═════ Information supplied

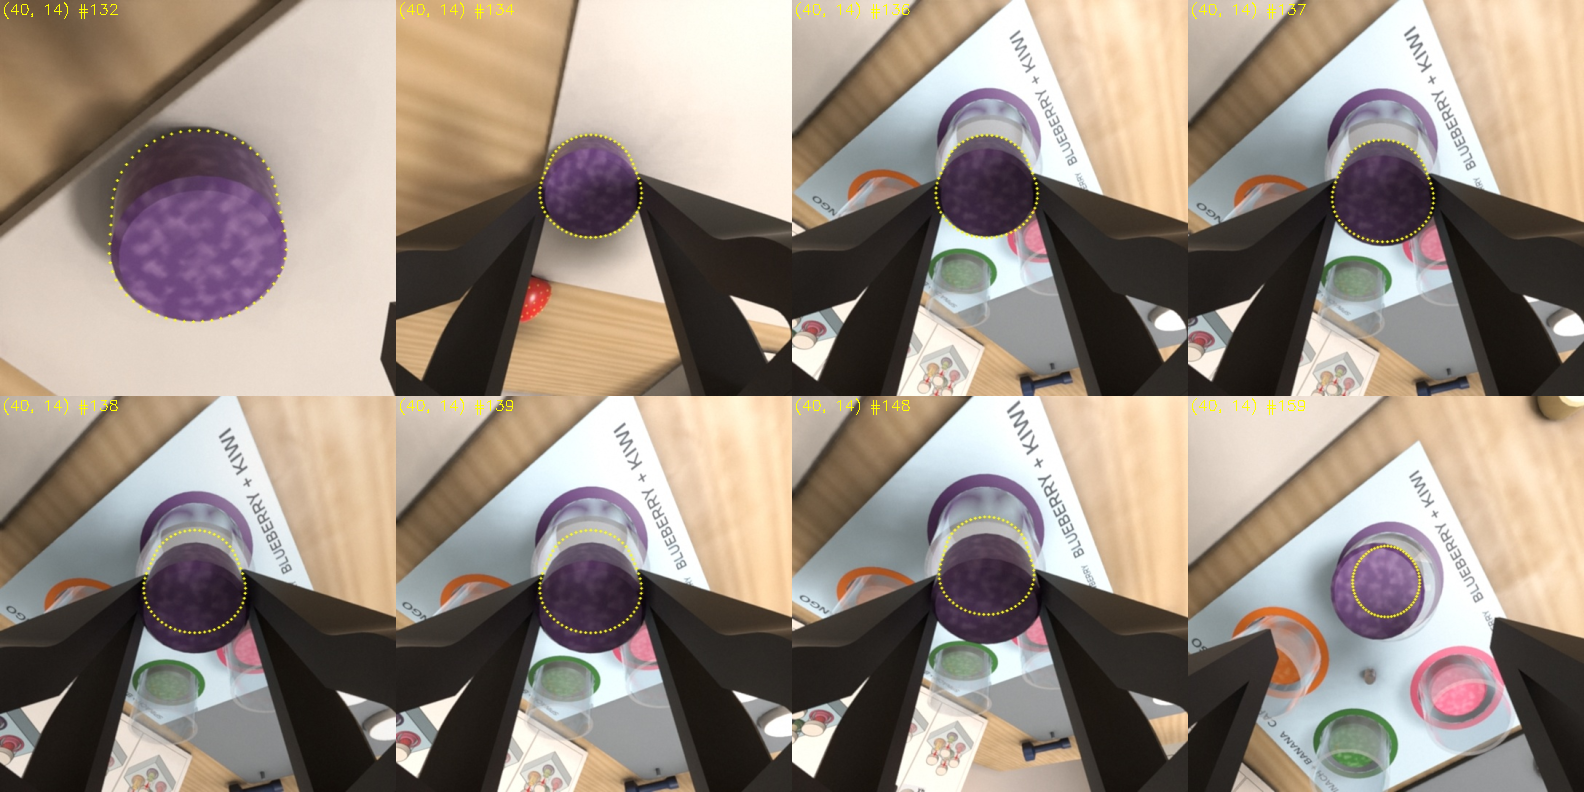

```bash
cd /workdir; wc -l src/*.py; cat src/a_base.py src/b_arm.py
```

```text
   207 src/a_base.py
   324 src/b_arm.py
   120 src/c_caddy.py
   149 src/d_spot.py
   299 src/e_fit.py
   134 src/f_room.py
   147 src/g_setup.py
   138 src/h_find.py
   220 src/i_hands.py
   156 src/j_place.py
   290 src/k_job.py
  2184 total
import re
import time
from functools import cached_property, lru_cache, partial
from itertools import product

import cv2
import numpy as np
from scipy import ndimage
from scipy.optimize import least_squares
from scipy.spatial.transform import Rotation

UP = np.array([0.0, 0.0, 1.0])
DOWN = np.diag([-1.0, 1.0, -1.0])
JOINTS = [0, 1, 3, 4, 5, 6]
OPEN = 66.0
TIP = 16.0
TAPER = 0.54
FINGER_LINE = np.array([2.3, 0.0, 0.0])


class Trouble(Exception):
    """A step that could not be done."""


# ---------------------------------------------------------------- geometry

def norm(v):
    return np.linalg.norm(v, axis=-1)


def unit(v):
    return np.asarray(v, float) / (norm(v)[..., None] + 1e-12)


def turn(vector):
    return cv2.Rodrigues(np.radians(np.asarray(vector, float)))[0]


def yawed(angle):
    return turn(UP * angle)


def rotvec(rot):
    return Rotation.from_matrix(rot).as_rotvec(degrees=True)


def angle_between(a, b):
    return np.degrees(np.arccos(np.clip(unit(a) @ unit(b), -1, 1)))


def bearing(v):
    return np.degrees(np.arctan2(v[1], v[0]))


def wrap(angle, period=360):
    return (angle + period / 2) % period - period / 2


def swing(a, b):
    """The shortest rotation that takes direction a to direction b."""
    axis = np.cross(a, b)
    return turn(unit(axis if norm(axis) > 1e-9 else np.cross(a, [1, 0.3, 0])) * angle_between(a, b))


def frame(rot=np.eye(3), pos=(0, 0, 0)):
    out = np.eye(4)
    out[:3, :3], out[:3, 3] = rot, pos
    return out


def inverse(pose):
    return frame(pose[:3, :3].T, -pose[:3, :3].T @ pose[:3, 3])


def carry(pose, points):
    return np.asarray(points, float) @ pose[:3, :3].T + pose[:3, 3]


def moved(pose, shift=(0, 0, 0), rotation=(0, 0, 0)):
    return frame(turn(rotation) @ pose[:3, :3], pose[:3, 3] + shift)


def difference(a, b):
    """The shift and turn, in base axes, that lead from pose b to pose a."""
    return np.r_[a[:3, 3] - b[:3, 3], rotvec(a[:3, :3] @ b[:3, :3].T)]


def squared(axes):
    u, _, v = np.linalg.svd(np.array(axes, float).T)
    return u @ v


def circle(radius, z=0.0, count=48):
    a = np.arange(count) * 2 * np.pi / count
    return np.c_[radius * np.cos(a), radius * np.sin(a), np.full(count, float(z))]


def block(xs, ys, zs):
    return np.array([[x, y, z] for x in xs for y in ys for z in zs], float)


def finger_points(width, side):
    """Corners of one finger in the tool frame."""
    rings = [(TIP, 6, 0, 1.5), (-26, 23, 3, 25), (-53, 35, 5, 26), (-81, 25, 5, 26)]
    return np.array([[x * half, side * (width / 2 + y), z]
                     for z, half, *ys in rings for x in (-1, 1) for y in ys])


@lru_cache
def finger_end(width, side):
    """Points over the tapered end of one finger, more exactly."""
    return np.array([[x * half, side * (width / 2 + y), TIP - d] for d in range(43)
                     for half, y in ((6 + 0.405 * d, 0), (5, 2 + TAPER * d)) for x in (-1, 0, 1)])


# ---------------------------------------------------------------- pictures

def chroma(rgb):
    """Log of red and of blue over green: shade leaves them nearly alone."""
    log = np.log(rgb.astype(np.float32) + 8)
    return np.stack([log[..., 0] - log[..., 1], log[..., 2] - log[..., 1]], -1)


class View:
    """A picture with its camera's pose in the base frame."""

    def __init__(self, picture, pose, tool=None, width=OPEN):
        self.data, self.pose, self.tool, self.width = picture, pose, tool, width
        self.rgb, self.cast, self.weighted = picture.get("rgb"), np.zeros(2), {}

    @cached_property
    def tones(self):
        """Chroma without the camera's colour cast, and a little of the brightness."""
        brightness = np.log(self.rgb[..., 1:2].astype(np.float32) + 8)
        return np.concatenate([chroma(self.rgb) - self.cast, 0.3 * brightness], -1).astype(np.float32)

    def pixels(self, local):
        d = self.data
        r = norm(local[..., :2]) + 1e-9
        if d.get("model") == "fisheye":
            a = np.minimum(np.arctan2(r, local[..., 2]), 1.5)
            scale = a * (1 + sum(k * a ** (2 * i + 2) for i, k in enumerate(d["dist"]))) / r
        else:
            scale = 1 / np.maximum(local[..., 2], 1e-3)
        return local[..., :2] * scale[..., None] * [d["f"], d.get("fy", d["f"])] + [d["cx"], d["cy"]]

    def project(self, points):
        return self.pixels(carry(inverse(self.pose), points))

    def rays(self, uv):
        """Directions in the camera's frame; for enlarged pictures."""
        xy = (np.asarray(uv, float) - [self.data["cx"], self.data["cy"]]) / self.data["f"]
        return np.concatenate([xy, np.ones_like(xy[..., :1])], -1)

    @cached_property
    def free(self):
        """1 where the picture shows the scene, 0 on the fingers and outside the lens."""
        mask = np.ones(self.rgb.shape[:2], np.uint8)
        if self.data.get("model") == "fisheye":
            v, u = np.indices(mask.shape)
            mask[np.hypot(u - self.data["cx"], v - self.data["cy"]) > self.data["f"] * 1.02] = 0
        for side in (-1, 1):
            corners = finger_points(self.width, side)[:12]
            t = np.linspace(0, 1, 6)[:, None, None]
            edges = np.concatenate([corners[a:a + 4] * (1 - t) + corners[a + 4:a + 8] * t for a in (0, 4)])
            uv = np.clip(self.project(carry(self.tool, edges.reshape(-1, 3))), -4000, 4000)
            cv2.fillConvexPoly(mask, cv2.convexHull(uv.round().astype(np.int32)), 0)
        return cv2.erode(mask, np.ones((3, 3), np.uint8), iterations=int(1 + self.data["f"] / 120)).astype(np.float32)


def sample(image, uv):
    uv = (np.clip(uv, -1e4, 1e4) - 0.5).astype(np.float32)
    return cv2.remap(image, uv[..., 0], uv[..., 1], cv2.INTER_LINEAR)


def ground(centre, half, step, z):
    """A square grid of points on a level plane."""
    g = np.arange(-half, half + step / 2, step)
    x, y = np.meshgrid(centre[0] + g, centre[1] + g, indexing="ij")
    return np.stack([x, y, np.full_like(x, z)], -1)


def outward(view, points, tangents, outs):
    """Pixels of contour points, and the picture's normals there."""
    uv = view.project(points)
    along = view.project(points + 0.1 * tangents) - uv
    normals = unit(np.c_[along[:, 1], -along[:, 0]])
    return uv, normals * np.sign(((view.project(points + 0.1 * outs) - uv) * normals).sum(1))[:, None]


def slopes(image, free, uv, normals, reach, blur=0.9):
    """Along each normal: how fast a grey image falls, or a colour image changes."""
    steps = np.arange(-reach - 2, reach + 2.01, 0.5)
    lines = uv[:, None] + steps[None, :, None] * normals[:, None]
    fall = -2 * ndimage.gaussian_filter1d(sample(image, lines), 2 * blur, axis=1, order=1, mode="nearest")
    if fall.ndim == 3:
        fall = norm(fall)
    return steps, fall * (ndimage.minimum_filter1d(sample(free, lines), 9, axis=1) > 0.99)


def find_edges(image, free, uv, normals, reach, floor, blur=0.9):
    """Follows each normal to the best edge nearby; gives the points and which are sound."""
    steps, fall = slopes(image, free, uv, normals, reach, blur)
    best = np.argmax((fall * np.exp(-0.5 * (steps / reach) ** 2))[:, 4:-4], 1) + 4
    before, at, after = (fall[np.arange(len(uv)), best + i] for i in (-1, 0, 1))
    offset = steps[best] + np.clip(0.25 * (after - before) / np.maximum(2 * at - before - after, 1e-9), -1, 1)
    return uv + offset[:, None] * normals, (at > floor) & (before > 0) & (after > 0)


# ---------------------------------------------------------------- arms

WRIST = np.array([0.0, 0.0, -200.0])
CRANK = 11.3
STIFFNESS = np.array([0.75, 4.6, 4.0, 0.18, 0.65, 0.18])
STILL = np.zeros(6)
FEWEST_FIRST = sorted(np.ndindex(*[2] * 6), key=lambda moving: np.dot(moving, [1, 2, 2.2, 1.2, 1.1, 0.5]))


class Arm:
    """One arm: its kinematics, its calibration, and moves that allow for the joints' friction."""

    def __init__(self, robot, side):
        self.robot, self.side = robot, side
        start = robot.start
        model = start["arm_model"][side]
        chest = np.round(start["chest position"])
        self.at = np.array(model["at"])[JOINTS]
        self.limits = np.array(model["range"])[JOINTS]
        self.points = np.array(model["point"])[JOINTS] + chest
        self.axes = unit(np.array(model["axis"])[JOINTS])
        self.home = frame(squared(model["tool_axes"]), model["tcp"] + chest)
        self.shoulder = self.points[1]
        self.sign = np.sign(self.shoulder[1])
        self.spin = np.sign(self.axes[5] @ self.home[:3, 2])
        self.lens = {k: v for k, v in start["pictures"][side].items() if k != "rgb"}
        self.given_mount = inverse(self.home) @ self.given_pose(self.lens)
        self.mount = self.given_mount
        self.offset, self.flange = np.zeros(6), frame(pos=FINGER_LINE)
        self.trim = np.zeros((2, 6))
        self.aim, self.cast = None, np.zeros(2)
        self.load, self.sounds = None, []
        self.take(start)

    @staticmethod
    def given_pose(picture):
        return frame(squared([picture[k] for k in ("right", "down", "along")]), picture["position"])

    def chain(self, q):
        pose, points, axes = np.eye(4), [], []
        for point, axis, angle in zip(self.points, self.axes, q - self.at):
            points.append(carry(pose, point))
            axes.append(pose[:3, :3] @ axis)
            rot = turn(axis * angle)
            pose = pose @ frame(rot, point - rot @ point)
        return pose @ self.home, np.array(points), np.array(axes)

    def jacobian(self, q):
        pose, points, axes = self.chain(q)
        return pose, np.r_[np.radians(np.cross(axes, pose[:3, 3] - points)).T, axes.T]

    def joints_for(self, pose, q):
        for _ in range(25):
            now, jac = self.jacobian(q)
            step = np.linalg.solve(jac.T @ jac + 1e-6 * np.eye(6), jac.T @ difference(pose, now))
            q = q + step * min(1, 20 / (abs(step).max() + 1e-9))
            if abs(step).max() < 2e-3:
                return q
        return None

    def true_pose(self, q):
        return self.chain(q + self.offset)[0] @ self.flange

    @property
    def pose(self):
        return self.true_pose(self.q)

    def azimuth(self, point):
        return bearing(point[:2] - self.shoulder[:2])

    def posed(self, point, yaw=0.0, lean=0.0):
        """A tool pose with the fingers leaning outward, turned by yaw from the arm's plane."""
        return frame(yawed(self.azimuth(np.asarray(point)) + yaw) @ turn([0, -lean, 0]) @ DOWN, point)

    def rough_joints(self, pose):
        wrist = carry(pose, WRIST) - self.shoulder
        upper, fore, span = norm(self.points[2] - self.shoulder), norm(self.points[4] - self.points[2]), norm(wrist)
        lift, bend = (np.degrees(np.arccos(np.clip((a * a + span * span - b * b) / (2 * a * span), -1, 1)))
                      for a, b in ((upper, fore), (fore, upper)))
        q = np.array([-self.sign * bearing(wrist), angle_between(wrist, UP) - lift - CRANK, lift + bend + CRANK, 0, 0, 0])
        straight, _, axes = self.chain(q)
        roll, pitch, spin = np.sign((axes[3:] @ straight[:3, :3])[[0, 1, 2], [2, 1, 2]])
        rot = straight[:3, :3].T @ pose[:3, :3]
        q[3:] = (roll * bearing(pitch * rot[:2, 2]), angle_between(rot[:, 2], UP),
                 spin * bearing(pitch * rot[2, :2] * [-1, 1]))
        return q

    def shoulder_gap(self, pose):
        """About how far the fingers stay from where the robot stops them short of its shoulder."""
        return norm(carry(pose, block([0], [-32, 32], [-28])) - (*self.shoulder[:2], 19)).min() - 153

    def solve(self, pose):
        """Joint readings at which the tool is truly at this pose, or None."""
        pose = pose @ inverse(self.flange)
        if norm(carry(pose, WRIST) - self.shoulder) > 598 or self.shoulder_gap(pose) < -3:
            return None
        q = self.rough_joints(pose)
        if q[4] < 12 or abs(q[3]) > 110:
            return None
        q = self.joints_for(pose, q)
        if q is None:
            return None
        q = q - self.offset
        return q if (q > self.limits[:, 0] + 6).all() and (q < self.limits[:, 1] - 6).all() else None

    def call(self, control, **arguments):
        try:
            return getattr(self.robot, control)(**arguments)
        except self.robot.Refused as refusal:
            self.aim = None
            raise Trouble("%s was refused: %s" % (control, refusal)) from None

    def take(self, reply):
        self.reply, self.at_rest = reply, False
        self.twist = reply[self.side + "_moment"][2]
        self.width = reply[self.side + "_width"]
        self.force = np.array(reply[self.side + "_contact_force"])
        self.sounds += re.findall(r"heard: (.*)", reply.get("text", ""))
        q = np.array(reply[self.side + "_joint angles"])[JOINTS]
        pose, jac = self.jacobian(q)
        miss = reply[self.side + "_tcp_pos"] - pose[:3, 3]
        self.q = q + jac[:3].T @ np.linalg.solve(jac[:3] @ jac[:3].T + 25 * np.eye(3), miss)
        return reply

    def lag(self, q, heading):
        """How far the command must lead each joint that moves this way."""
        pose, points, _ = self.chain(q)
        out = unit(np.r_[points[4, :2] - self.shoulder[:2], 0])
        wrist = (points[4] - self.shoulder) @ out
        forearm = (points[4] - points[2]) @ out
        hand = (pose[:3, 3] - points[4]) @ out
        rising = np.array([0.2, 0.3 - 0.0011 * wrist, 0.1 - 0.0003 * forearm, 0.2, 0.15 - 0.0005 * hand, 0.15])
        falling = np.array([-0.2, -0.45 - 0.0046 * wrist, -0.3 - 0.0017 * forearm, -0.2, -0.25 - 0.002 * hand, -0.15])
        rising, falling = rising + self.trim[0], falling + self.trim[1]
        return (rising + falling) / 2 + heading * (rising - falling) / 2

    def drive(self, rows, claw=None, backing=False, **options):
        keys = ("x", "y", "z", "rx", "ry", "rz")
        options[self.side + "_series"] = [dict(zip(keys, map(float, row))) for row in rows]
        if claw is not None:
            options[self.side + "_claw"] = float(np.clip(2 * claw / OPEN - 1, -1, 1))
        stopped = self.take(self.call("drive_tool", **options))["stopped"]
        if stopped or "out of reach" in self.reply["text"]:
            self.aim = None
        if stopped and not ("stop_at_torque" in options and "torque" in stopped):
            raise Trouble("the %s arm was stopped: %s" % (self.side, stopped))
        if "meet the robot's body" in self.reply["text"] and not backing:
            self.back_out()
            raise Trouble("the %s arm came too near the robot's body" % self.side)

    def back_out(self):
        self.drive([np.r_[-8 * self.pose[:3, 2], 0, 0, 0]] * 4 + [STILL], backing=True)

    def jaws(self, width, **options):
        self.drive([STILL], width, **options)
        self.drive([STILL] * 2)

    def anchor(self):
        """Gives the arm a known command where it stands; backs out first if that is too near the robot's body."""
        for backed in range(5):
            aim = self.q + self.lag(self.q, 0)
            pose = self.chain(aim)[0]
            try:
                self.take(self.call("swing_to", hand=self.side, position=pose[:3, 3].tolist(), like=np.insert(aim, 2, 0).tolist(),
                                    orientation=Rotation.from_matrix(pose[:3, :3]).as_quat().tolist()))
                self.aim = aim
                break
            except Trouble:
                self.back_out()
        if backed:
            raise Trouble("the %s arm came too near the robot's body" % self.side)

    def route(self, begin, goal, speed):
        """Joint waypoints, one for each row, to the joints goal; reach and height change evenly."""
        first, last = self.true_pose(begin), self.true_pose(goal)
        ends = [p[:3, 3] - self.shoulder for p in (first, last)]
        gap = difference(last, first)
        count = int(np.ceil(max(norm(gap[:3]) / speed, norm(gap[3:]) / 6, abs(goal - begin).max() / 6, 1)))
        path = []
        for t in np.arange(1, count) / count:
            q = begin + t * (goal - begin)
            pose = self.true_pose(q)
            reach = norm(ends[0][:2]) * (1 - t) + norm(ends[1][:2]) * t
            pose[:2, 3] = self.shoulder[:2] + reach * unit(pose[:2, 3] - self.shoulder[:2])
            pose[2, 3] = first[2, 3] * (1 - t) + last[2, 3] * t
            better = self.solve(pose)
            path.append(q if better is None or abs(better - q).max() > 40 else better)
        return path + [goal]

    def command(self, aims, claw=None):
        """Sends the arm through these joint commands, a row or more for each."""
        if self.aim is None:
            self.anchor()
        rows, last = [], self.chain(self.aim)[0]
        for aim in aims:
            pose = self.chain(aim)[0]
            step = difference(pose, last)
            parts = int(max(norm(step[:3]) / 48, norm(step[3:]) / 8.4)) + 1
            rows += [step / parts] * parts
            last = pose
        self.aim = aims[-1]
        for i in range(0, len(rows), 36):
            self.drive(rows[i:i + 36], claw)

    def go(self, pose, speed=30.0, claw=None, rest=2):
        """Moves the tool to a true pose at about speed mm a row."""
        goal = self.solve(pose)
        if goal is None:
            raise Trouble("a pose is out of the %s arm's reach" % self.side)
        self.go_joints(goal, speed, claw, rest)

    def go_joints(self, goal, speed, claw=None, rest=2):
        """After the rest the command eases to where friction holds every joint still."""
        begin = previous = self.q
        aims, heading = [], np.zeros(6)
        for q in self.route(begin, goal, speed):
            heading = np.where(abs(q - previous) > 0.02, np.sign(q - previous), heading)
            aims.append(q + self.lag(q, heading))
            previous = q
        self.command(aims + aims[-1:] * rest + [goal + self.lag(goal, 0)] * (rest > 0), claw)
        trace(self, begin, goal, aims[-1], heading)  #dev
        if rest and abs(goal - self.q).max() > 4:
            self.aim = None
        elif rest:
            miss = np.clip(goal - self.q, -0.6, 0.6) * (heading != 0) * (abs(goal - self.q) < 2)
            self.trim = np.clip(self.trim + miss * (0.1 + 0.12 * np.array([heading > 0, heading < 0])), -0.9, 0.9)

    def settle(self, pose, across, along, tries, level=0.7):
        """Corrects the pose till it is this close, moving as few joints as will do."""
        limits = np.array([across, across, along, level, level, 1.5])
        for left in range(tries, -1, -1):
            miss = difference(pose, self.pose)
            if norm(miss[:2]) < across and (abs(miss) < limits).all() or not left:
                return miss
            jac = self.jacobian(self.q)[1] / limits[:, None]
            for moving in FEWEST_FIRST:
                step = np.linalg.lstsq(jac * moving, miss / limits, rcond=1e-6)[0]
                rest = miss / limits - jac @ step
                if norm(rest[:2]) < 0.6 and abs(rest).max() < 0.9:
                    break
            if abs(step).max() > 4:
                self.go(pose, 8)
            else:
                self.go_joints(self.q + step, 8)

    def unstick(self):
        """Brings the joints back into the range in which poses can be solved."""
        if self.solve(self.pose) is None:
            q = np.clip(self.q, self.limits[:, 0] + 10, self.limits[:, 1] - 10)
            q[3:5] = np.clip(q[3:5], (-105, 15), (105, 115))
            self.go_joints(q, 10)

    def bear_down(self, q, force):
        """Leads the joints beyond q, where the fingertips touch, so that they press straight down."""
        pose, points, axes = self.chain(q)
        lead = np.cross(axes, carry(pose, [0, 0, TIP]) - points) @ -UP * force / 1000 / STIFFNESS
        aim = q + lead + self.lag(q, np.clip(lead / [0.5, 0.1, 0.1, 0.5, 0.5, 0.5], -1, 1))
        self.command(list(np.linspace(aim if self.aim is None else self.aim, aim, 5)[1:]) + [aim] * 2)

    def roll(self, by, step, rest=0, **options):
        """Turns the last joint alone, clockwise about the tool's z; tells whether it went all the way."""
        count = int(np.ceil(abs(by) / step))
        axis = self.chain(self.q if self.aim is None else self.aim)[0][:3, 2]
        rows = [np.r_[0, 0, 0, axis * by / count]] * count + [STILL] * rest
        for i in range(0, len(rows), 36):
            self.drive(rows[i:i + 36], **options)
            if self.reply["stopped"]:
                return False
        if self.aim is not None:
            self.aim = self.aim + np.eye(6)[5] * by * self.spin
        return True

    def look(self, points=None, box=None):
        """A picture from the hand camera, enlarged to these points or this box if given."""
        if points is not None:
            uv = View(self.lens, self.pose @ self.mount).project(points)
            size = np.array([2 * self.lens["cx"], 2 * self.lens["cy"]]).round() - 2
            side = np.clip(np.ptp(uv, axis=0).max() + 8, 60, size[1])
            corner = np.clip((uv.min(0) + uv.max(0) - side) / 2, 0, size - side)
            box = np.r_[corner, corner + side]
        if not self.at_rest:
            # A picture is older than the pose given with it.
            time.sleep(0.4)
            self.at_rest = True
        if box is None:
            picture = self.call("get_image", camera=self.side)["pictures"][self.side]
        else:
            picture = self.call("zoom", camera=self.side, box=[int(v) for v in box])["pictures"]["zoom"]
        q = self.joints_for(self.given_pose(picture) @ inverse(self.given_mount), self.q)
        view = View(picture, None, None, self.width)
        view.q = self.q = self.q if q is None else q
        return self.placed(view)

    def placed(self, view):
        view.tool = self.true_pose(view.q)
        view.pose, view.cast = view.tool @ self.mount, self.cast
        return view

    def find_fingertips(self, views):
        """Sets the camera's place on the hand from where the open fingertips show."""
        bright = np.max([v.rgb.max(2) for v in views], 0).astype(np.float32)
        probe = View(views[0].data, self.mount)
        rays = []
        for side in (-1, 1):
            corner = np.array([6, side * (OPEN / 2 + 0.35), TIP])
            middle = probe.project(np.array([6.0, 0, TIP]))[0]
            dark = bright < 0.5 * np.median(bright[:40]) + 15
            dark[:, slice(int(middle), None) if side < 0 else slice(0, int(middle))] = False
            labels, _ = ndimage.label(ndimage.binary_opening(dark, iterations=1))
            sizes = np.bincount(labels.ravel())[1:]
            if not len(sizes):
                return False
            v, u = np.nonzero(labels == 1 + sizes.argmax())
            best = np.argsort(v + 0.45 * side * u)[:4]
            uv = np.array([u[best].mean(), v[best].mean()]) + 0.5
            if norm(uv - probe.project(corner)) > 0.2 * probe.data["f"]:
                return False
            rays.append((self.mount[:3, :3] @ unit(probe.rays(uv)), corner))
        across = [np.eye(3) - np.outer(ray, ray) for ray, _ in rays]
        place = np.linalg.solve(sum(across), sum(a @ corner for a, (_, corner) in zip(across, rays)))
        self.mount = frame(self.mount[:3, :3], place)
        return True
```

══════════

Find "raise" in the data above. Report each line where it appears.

            raise Trouble("%s was refused: %s" % (control, refusal)) from None
            raise Trouble("the %s arm was stopped: %s" % (self.side, stopped))
            raise Trouble("the %s arm came too near the robot's body" % self.side)
            raise Trouble("the %s arm came too near the robot's body" % self.side)
            raise Trouble("a pose is out of the %s arm's reach" % self.side)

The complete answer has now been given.